他にもプロファイラだのなんだの色々あるが、こんな所である。結論から言うと、Pro版を買ったほうが全然いい。だが、円高マジックでも13万弱するので高い。30日間は試用できるので試してみるのもよい。試用期間中も全ての機能が使えるが、書き出したゲームの右下にTrial Versionと小さく書かれる。
ちなみにiOSAndroidへの書き出しは別途それに応じたライセンス料が掛かるので注意。

欠点

さあ、お待ちかね(?)の欠点だ。

  • 簡単ではない

冒頭でも述べたが、楽であっても簡単ではない。大規模なプロジェクトを作ろうとしたら、結局延々と楽な作業を繰り返すことになる。IDEはかなりクセがあるので、それに慣れるにも一苦労だ。ぶっちゃけてしまえば、バリバリ3Dゲーを作れて自前のフレームワークがきちんと出来上がってる人はUnityを使う必要は特に無い。

  • 結局リソースに困る

アセットストアや地形エディタのような機能はあるが、結局リソースは自分で用意する必要が出てくる。Unityを使ったからといっていきなりプロ並のゲームが作れたら苦労しない。まあ訝しげな表情でこの日記を見ているあなたならもう分かっていると思うが。

  • 英語必須

Unityは公式にUnity Answersという巨大なフォーラムがあり、大抵の疑問は網羅されている。が、英語である。日本語の文献は無いとまでは行かないがまだまだ不十分で、どうしても英語の文献を読む必要が出てくる。しかもフォーラムでトピックを検索する時はある程度やりたいことを英語の言い回しで表現しないといけないので若干大変。まあ頑張ればなんとかなる。

  • 止まる。

Unityはよく落ちるしフリーズする。特に自分の環境で多いのは所謂null参照を出してしまった時一定の確率でメニュー以外の操作が効かなくなり終了するしかなくなる。こまめに保存すればダメージなし。

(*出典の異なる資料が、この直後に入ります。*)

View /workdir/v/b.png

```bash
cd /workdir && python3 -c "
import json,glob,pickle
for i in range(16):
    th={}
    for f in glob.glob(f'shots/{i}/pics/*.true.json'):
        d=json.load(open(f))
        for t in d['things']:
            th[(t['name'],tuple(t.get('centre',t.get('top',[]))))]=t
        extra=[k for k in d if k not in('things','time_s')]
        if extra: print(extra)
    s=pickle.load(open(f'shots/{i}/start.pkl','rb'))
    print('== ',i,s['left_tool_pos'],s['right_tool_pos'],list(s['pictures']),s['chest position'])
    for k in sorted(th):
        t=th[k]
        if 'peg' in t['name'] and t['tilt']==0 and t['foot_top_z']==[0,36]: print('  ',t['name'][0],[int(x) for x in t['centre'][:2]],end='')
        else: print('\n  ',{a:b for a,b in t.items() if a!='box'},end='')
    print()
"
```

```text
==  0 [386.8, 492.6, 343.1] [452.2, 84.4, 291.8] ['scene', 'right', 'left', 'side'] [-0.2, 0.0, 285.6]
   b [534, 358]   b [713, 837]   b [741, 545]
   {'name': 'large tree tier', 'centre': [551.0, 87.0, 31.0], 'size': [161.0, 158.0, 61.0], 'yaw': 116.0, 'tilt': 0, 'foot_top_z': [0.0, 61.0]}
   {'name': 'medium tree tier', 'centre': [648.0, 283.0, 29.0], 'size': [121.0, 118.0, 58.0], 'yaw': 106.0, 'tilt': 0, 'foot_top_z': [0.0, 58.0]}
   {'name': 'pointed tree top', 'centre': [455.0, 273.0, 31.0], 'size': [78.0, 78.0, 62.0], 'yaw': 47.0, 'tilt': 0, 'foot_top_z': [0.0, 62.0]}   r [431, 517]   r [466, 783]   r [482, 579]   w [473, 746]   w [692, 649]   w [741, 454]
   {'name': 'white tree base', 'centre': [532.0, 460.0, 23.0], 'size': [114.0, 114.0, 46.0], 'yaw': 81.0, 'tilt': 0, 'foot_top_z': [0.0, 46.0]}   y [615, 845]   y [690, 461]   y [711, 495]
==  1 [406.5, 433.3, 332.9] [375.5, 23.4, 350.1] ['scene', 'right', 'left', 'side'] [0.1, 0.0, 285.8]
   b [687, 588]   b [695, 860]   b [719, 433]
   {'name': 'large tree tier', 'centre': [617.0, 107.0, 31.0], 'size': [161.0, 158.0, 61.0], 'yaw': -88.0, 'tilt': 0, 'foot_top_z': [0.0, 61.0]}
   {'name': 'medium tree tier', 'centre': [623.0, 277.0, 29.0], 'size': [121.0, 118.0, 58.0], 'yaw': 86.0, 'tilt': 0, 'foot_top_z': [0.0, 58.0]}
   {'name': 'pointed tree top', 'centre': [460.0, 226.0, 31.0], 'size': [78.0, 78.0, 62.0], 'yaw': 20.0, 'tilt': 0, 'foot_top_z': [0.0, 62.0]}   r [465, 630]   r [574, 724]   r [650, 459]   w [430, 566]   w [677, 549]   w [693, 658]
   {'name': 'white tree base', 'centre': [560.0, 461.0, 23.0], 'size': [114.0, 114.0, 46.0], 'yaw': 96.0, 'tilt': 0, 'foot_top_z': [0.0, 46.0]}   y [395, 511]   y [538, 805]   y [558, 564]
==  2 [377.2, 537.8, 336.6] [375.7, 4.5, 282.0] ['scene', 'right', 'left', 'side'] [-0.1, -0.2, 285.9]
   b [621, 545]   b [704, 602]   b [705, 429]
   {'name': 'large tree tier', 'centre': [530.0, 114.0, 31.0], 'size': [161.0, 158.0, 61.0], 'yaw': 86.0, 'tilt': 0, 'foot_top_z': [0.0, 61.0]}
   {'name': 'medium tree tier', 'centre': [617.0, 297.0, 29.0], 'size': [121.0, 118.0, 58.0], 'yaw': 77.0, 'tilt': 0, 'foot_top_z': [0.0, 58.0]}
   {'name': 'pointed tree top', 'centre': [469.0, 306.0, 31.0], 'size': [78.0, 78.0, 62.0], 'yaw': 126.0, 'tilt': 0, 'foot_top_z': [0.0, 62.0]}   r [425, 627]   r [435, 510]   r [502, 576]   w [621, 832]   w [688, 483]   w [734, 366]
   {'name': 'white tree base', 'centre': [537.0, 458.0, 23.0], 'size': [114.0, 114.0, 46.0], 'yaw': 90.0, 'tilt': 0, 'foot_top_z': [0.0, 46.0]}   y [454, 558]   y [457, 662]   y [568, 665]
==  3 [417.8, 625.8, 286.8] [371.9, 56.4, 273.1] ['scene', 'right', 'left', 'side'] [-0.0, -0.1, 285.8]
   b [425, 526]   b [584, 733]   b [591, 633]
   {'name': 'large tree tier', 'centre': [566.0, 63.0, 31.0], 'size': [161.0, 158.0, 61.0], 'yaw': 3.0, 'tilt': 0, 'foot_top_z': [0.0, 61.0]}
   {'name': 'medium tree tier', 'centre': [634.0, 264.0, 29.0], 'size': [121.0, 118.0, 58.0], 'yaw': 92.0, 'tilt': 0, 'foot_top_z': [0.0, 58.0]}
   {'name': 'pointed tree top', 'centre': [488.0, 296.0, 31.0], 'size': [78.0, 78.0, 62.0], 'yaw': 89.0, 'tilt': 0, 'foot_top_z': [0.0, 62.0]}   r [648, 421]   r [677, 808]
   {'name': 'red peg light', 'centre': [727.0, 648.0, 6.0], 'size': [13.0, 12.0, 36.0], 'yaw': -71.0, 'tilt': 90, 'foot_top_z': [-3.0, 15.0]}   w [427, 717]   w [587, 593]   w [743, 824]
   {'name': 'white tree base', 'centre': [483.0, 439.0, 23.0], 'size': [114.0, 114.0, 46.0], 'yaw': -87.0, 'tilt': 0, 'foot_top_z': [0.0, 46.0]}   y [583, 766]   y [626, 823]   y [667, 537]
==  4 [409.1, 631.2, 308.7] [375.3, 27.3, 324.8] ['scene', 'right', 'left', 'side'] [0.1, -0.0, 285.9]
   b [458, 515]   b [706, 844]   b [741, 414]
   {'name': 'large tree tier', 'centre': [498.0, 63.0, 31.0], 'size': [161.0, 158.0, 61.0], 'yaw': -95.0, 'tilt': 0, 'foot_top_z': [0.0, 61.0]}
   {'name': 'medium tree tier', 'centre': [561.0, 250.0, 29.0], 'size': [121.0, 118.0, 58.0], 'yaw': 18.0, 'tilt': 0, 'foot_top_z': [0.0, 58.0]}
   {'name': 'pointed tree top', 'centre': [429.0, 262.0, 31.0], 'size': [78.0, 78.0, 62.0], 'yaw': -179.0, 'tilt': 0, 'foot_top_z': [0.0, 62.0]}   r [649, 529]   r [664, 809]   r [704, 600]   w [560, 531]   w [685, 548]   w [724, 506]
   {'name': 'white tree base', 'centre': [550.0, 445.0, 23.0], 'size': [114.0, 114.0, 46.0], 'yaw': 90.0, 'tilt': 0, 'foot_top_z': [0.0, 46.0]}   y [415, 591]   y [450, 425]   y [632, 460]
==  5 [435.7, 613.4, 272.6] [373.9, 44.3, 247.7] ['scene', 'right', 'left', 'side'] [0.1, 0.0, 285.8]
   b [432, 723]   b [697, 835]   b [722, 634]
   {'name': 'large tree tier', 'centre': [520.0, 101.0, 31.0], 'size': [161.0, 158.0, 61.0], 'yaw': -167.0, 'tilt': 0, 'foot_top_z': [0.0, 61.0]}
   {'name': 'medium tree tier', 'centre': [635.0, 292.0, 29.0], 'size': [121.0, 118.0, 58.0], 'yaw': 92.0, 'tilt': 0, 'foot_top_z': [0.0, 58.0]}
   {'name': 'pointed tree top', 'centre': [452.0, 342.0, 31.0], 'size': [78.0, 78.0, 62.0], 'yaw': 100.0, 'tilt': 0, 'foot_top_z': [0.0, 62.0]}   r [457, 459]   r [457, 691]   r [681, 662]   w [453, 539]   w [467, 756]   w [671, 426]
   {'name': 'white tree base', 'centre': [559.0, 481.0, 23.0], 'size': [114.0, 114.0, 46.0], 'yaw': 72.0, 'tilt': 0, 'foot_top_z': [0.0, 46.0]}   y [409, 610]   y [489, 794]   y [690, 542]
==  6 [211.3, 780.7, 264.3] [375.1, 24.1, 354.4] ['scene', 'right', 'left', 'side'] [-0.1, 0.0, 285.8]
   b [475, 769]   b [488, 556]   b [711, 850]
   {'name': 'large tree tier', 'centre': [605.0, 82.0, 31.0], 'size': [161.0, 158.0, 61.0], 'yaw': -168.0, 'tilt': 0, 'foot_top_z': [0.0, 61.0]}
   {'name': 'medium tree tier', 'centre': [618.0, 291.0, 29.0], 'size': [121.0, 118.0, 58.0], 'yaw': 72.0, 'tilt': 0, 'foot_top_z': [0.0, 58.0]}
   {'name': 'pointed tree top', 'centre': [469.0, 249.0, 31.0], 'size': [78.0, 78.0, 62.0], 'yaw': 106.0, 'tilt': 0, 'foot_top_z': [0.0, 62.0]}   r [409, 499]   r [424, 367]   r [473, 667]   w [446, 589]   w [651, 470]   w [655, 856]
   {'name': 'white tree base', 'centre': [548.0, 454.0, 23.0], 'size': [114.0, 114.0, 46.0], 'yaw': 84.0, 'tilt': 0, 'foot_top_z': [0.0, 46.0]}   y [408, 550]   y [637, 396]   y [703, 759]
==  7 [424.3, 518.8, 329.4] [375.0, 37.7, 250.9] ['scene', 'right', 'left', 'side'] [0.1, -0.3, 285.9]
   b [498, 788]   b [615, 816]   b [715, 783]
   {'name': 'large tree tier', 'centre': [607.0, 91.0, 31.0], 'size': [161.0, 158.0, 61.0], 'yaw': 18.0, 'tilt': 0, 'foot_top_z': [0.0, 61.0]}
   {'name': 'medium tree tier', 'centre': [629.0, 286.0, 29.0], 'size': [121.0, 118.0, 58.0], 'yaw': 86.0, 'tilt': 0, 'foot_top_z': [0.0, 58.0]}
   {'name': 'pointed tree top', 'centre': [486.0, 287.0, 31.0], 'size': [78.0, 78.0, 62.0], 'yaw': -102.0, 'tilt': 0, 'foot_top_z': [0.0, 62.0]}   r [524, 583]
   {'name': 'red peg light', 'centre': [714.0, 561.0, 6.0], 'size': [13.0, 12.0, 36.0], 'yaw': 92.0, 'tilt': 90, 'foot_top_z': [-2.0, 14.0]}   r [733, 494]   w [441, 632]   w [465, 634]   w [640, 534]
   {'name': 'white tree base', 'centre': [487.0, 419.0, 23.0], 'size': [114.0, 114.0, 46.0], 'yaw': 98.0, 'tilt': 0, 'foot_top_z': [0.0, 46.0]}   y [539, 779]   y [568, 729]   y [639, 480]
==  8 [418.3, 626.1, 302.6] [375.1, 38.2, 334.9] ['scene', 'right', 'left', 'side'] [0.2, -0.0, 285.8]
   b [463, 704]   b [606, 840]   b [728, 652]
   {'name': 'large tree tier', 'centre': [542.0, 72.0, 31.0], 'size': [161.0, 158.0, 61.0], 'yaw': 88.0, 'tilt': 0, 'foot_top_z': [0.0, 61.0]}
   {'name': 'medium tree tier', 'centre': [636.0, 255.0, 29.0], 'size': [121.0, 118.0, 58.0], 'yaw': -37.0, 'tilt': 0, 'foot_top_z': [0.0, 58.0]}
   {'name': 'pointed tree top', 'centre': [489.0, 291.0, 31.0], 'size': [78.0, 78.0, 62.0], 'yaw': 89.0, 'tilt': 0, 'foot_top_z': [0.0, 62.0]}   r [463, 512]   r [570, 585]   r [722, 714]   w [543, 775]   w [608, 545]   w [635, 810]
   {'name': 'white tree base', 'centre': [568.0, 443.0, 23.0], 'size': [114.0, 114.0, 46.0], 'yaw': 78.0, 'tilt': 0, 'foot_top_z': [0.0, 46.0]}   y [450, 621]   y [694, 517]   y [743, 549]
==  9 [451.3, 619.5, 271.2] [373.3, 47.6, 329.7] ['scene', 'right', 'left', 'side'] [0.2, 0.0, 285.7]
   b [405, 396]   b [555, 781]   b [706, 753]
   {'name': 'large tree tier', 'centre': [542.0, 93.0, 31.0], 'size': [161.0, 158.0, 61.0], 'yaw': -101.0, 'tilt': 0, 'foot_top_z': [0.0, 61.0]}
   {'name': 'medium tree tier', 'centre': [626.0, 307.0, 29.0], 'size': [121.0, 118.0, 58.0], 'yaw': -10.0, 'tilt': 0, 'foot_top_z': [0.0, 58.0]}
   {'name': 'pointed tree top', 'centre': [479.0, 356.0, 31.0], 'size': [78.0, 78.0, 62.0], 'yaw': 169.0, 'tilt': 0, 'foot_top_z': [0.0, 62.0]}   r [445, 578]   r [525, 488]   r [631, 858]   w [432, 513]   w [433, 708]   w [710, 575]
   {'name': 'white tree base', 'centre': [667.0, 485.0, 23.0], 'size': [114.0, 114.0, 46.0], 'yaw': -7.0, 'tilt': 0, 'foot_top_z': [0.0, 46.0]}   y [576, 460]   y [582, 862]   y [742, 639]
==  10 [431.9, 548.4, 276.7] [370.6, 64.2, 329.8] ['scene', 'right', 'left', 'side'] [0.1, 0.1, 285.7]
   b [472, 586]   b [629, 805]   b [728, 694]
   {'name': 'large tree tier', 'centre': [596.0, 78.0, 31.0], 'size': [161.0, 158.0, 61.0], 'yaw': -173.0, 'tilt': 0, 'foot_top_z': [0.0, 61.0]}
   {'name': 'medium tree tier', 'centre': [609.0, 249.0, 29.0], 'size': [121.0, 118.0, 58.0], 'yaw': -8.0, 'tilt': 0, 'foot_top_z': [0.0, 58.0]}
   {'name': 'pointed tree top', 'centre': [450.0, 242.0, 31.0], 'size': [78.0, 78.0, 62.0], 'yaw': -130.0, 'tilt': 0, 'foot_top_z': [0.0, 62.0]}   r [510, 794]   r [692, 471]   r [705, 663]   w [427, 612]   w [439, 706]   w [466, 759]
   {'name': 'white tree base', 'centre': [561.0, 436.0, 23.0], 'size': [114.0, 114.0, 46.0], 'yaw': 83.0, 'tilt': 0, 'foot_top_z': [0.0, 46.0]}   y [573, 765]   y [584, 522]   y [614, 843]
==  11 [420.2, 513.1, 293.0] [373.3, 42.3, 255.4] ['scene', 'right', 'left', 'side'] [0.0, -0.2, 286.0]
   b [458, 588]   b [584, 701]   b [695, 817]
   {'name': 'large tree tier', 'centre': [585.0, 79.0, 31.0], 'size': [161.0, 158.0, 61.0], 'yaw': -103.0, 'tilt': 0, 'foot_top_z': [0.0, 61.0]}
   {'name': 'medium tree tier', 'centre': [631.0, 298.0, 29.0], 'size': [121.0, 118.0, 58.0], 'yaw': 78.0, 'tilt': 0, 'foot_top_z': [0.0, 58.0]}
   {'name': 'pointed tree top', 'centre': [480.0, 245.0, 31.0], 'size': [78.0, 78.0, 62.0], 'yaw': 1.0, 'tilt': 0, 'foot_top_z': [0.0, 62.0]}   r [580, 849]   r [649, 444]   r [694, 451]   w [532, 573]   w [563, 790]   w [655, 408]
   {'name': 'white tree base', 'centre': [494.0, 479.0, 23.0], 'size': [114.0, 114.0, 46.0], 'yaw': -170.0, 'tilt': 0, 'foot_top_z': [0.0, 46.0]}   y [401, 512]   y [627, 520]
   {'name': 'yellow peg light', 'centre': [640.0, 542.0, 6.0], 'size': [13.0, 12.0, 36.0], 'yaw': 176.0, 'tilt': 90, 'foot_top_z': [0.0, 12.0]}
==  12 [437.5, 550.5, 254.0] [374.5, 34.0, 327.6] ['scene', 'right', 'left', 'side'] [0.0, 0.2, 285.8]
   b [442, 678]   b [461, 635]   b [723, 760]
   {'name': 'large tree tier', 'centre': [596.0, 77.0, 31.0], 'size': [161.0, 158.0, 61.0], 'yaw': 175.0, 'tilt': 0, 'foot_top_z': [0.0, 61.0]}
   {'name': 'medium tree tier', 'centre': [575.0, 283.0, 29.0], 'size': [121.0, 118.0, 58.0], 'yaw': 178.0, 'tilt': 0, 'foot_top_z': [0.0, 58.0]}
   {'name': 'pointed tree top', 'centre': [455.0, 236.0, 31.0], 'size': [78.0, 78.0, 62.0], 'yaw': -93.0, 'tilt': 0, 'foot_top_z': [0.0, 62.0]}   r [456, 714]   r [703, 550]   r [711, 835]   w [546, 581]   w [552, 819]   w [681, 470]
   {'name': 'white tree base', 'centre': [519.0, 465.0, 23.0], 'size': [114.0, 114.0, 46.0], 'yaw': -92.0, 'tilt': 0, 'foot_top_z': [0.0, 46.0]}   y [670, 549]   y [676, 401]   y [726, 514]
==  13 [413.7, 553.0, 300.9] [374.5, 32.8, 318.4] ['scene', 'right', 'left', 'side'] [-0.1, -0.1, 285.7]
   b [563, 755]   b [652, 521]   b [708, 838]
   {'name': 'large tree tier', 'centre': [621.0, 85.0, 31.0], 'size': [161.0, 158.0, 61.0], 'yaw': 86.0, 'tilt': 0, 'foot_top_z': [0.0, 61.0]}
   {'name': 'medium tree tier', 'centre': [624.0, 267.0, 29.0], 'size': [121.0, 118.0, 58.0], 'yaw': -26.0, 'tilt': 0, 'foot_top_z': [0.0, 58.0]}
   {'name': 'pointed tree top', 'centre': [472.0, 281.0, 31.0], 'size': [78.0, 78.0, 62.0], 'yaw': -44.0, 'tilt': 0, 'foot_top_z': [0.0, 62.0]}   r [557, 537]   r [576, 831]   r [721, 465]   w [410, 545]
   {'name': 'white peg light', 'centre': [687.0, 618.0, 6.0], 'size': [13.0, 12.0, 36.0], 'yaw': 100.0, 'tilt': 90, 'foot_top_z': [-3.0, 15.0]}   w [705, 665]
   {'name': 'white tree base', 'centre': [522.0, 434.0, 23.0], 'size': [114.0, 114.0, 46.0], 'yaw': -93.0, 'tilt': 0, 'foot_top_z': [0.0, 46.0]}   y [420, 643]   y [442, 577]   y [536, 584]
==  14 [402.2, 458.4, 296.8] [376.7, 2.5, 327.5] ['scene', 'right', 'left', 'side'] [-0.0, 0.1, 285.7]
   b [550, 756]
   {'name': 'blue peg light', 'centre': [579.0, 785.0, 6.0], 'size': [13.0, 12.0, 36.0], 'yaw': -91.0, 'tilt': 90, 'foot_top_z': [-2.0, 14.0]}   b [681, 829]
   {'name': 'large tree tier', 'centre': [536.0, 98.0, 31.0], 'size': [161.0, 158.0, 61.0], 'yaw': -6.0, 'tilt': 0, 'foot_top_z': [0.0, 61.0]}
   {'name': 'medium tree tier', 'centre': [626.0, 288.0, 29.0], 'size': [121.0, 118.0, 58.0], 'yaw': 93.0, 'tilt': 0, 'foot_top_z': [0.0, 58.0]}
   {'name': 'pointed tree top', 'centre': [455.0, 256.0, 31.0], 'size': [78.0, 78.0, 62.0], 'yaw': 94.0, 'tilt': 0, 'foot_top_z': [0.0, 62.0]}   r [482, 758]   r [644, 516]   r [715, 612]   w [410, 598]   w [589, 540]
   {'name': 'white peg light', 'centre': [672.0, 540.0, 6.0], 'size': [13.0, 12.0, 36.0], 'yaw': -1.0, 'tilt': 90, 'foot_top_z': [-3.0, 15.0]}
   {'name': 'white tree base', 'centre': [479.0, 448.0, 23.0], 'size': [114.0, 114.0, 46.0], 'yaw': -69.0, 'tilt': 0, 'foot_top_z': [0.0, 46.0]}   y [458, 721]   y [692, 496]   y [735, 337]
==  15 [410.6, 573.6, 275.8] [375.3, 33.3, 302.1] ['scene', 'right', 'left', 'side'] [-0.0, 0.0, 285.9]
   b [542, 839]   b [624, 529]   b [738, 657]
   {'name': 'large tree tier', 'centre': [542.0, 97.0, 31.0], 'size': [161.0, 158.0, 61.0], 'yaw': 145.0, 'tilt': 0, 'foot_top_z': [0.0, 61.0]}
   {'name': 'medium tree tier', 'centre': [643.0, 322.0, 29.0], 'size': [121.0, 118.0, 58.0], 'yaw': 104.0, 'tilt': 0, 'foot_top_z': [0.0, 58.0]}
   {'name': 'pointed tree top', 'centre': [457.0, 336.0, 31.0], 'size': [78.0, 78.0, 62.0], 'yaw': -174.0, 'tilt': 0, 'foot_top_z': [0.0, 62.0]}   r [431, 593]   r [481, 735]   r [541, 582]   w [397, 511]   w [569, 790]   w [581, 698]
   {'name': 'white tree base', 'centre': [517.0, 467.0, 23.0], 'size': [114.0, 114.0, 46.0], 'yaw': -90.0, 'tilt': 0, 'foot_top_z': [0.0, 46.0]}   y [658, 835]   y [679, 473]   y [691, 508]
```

HPだの残機だの2DでGUIを使う必要も出てくるのだが、このGUIがくそったれである。何故か3Dの各オブジェクトと違って、ワールド上に自由に配置したりといった親切な設計が全くなされてない。GUIの制作にはGUIコントロールを呼び出すかGUITextureというオブジェクトを使うかの二択だが、両方ともクソである。当然2Dゲーなんて作れたものではないが、あまりのクソさにぶちぎれた有志が2D用のプラグインを作ってしまったのでそれを使えば幾分か楽かもしれない。

関連書籍

今回は「Unityではじめるゲームづくり」という所謂バンナム*2を使って勉強した。同時にUnity入門という黄色い本も買ったのだが、要点をきちんと押さえ、ゲームとして欲しい機能を教えてくれるのは前者だった印象がある。とりあえずUnityで一本何か作りたい人は購入してみると安定だろう。

*1:統合開発環境、この場合はUnityツール

*2:バンナムで実際に研修に用いられているらしい?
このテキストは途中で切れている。